2019 en sıcak ikinci yıl
Dünya Meteoroloji Örgütü (WMO) 2019 yılı Küresel İklim Durumu raporunu yayınladı. Rapor ile 2019 yılı küresel ortalama sıcaklıkların, sanayi öncesi dönemin 1,1 °C üstünde olduğu ve El Niño etkisi ile 2016’da kırılan rekor seviyenin ardından kayıtlardaki en sıcak ikinci yıl olduğu teyit edildi. Raporda 2015-2019 yıllarının kayıtlardaki en sıcak beş yıllık dönem, 2010-2019 yılları arasındaki dönemin de en sıcak 10 yıllık dönem olduğuna dikkat çekilirken, 1980’li yıllardan beri her on yıllık dönemin, bir önceki on yıllık döneme göre daha sıcak olduğunun da altı çizildi.

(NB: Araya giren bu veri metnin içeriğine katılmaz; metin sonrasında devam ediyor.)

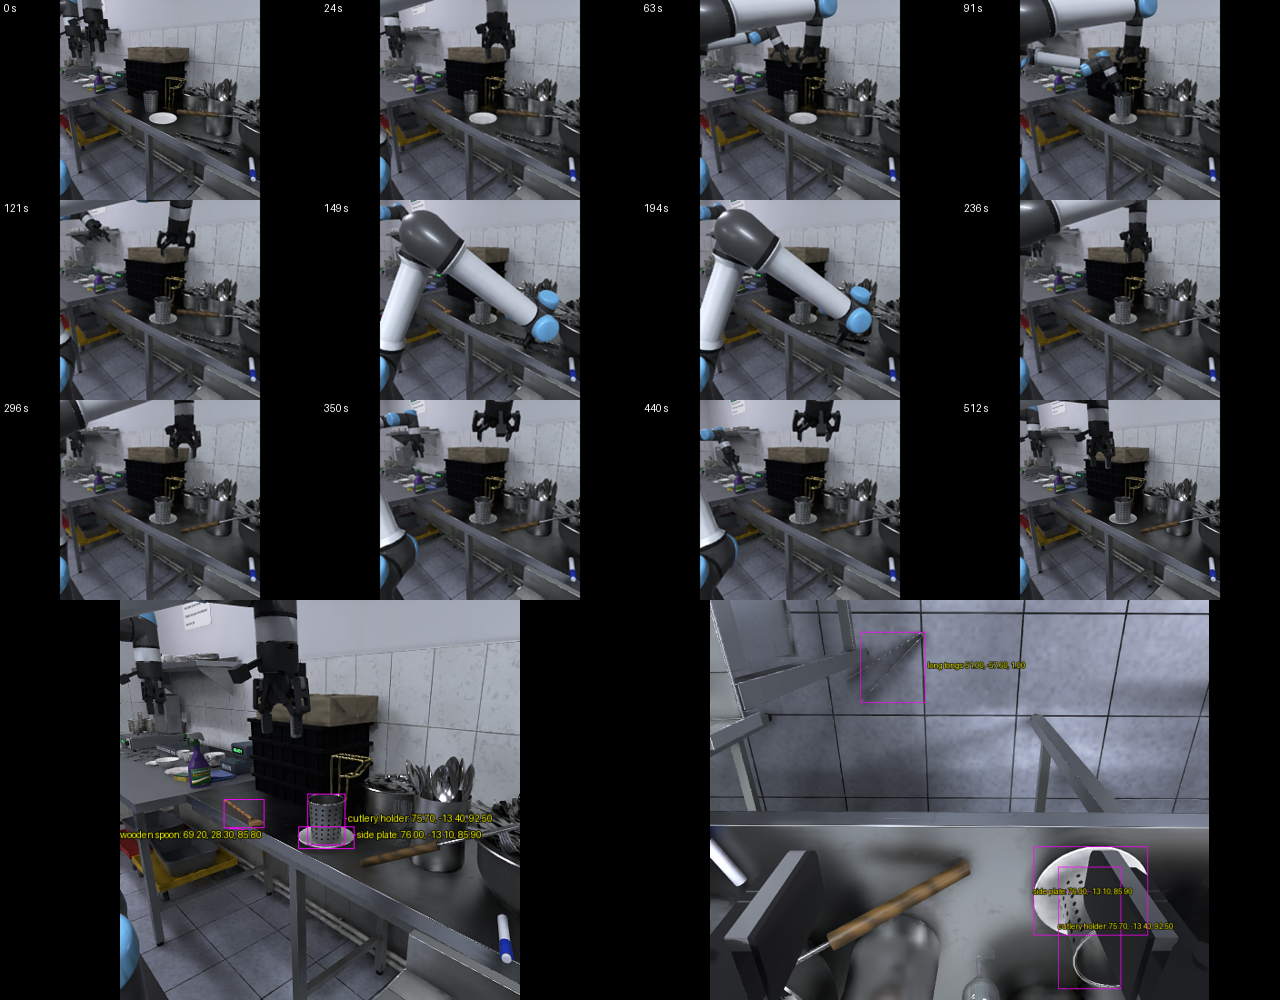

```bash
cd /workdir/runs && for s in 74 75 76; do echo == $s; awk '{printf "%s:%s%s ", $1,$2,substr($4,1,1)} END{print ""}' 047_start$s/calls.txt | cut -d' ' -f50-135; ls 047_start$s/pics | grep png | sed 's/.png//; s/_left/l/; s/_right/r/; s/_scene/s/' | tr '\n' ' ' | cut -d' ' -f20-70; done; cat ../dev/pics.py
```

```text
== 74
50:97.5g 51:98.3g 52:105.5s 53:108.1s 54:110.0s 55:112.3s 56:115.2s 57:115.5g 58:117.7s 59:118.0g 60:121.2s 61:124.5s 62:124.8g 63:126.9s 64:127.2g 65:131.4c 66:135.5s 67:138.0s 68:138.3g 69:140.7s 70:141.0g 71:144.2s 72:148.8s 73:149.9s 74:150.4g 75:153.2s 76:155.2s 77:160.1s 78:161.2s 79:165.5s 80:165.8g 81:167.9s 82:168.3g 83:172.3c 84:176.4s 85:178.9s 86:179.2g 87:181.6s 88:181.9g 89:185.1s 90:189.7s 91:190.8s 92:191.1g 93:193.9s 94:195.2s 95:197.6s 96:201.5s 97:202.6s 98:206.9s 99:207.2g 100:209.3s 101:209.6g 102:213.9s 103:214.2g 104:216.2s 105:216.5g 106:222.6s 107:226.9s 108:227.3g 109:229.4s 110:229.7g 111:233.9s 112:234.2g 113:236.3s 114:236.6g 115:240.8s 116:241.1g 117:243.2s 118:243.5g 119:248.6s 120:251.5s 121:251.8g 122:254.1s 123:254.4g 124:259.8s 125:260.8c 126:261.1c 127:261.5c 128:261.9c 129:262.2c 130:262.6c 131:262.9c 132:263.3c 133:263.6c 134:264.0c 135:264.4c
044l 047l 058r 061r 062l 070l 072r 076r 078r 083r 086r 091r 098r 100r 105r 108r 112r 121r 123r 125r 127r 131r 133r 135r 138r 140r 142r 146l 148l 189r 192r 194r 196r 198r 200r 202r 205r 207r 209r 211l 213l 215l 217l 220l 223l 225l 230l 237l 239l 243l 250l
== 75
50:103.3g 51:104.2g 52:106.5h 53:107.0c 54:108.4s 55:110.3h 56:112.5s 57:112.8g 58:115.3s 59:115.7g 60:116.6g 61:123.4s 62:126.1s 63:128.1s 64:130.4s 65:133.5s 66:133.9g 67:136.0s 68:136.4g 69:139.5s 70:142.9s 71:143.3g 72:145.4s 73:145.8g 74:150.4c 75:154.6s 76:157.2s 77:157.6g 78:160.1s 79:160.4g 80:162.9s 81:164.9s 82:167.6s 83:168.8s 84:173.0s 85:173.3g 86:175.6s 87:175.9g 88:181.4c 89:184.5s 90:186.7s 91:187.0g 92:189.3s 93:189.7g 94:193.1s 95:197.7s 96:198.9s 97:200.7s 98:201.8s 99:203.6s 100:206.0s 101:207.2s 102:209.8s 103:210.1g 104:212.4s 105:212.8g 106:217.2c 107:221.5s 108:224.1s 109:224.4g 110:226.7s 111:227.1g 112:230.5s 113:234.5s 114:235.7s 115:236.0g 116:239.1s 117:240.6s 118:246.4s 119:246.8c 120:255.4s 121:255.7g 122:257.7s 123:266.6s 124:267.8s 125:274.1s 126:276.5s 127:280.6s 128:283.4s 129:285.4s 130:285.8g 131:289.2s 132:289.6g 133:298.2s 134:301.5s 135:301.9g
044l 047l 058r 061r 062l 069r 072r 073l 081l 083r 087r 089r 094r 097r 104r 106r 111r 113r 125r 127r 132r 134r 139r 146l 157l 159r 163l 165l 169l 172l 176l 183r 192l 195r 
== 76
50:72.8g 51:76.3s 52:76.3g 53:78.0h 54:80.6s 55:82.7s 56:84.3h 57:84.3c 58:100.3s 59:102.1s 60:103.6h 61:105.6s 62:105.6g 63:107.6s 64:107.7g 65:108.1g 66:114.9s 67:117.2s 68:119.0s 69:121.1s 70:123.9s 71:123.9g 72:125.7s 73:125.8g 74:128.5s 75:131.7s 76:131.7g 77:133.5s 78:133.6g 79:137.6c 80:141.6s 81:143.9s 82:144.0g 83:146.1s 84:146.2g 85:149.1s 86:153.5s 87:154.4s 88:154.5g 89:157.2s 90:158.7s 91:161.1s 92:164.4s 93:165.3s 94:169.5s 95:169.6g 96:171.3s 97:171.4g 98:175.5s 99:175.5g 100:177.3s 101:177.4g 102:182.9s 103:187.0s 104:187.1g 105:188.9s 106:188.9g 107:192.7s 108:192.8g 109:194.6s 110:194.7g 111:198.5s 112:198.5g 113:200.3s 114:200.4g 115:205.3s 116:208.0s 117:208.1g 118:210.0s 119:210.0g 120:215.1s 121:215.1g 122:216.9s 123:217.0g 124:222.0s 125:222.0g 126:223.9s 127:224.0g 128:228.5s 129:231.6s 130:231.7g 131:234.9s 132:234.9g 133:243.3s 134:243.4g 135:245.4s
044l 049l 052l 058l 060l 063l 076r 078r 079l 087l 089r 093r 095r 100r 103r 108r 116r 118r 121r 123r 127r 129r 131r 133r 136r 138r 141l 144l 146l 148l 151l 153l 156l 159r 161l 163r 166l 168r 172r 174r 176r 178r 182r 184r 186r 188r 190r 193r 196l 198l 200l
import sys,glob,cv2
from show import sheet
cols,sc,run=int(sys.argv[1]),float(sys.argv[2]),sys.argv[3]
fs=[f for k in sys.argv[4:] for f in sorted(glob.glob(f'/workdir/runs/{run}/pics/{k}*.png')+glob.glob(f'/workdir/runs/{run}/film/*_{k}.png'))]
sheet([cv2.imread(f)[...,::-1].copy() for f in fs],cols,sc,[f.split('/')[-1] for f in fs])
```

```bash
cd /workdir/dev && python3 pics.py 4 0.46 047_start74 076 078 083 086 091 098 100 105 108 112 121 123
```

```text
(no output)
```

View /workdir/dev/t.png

WMO Genel Sekreteri Petteri Taalas basın toplantısında yaptığı konuşmada sera gazı seviyelerinin artmaya devam ettiği sürece, küresel ısınmanın da devam edeceğini, yeni yılllık artış rekorunun ise gelecek beş yıl içinde yaşanacağı öngörüsünü paylaştı.